Hold on!
「タロ」
「きゃっ!?」
呼んで、少年らしさを残した胸の内に、大して慌てた様子もなくわたしを抱き込む。
学園で、しかもわたし達、まだ付き合ってもないのに────あくまでも、「まだ」だ────いきなり何をするのかと、熱くなる頬を無視してハルトさんを諌めようと向き直る。
「っ」
小さく息を呑む。
勝負のときにもごくまれに見せる、ハルトさんの鋭い眼差し。
なんで今? と思いながらよく見れば、ハルトさんの手にはモンスターボールが握られている。
彼のものかと思ったのも束の間、情熱的なハグとは裏腹に、わたしの方をチラと見るだけであっさり放された。
「はいコレ」
「ごめんなさい、それとありがとう! タロちゃんには当たってない……?」
「……大丈夫みたいだよ」
スタスタと歩いて、女子生徒(何度か話したこともあるリーグ部所属の後輩だった。けど何故かわたしのことをちゃん付けで呼ぶ)にボールを手渡すハルトさん。
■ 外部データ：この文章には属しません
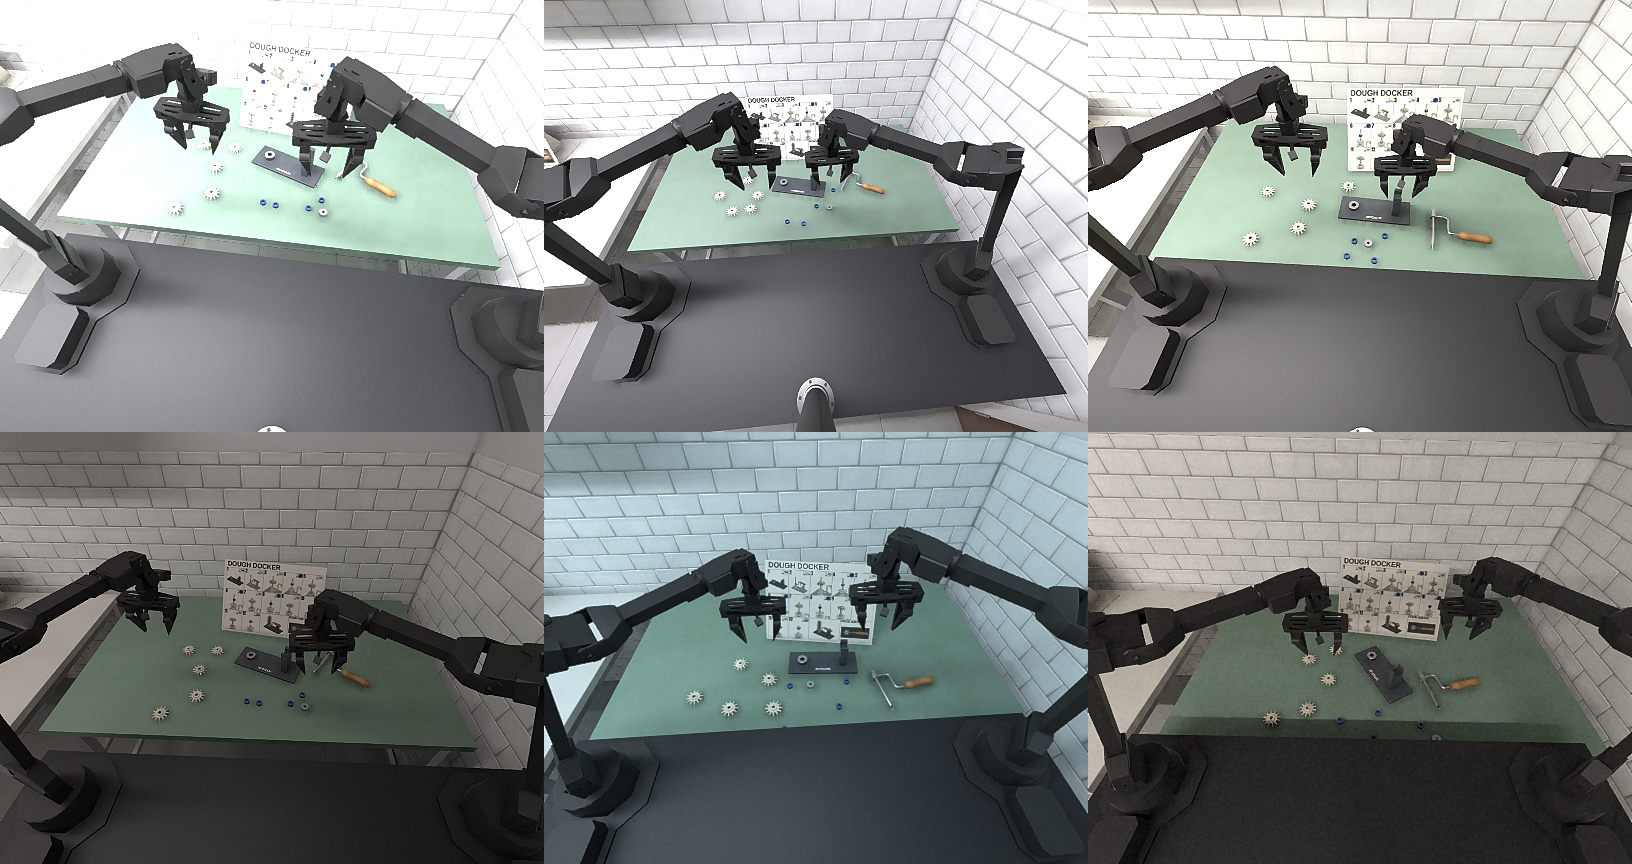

なるほど。どうやらあの子が投げたボールの片方がわたしの方まで飛んできたのをキャッチしてくれたらしい。
(全然気が付かなかった)
スグリくんから聞いた話だけど、彼は随分と反射神経がいいらしい。
そこそこの速さで飛んできたモチを避けていたんだとか。……モチが飛んでくるって何? とは思ったけど、少なくとも反射神経については誇張なしで語ってくれていたみたいだ。
「ごめんなさいタロちゃん!」
「う、ううん! 気にしないでくださいね!」
「気にしなくてもいいけど気をつけて。ダブルバトルの時はボール二個持ちだし、手の大きさと相談して、無理せず両手で投げてもいいと思うよ」
「うん、ありがとう留学生さん!」
スマートにやり取りを済ませてこちらに戻ってくるハルトさん。
「ボールから出てきたポケモンとぶつかることもあるし、ああいうのって早めに捕らないと危ないんだよね」
「……わかってても難しいと思います」
「そうかな?」
「そうです!」
「まあ、何はともあれタロに怪我がなくてよかった」
ふっと柔らかく笑うハルトさん。安心したというのがよくわかる表情。
さっきまで強ばっていた顔が和らぐのを見て、再び血の巡りがよくなるのを自覚する。
どんどん頬が熱くなる。アカマツくんの料理を食べたときみたいな、逃げ場のない熱の高まり。
かわいいだけじゃない。助けてくれて、心配してくれて。……なんだか悔しくなるぐらいに、今のハルトさんはかっこよく見えた。
「……タロも気をつけてね」
「え? わたしも……ですか?」
「うん。タロも手、小さいから。女の子だからかな」
パッと手を取られて、確かめるように、愛でるようになぞられる。
いきなりなのに。でも嫌じゃない。
「ハルトさんこそ」
そう言って、わたしの方からも彼の手を取る。
きゅっと指を絡めると、やっと年相応に驚いた表情で顔を赤くするハルトさん。かわいいけど、逆に今までの行為はわたしを意識してくれてのものじゃなかったんだなと、打算的なわたしが内心で口を尖らせている。
「人のことを言えるほど、手、大きくないでしょう?」
柄にもない強がりは無力にも、いつの間にか大きくなってきていた彼の手に落ちていった。